- Born: August 14, 1924 Tamms, Illinois, US
- Died: January 10, 1976 (aged 51) Ithaca, New York, US
- Education: Southern Illinois University, University of Wisconsin–Madison
- Known for: Ford–Fulkerson algorithm
- Children: 2 sons
- Awards: Lester R. Ford Award (1967) of the Mathematical Association of America
- Scientific career
- Fields: Mathematics
- Workplaces: RAND Corporation, Cornell University
- Doctoral advisor: Cyrus MacDuffee
- Doctoral students: Robert G. Bland

= D. R. Fulkerson =

American mathematician

Delbert Ray Fulkerson (/ˈfʌlkərsən/; August 14, 1924 – January 10, 1976) was an American mathematician who co-developed the Ford–Fulkerson algorithm, one of the best-known algorithms for solving the maximum flow problem in networks.

==Early life and education==
D. R. Fulkerson was born in Tamms, Illinois, the third of six children of Elbert and Emma Fulkerson. Fulkerson became an undergraduate at Southern Illinois University. His academic career was interrupted by military service during World War II. Having returned to complete his degree after the war, he went on to do a Ph.D. in mathematics at the University of Wisconsin–Madison under the supervision of Cyrus MacDuffee, who was a student of L. E. Dickson. Fulkerson received his Ph.D. in 1951.

==Career==
After graduation, Fulkerson joined the mathematics department at the RAND Corporation. In 1956, he and L. R. Ford Jr. described the Ford–Fulkerson algorithm. In 1962 they produced a book-length description of their method.

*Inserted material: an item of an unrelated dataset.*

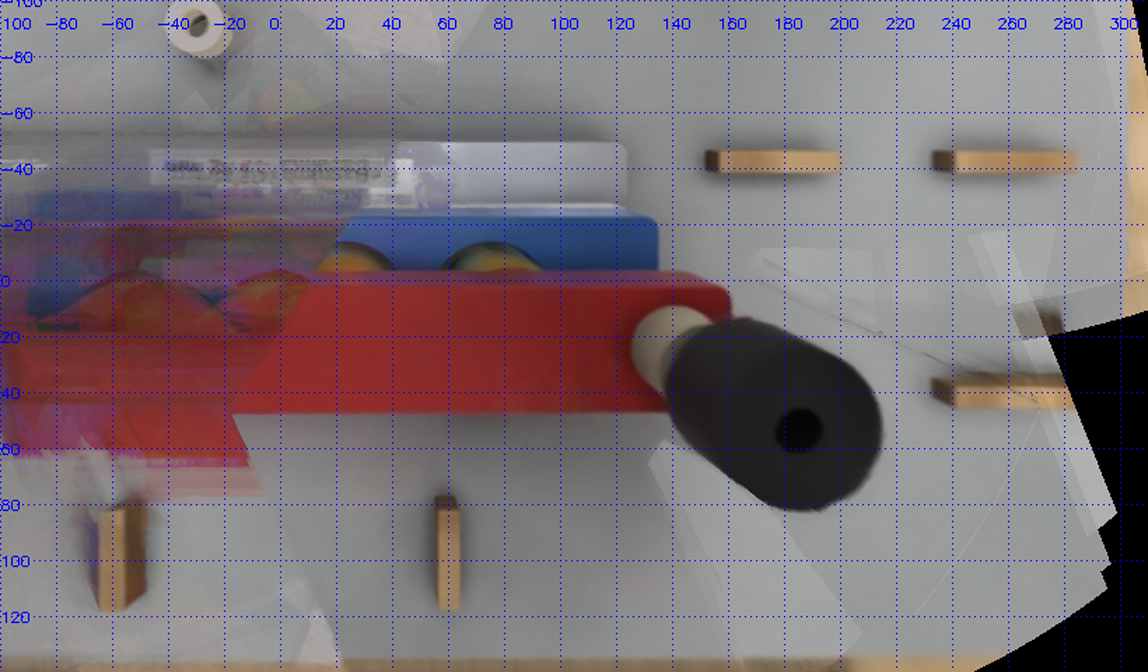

In 1971 he moved to Cornell University as the Maxwell Upson Professor of Engineering. He was diagnosed with Crohn's disease and was limited in his teaching. In despair, he committed suicide in 1976.

Fulkerson was the supervisor of Jon Folkman at RAND and Tatsuo Oyama at GRIPS. After Folkman committed suicide in 1969, Fulkerson blamed himself for failing to notice Folkman's suicidal behaviors.

In 1979, the Mathematical Programming Society and the American Mathematical Society established the Fulkerson Prize, which is now awarded every three years for outstanding papers in discrete mathematics.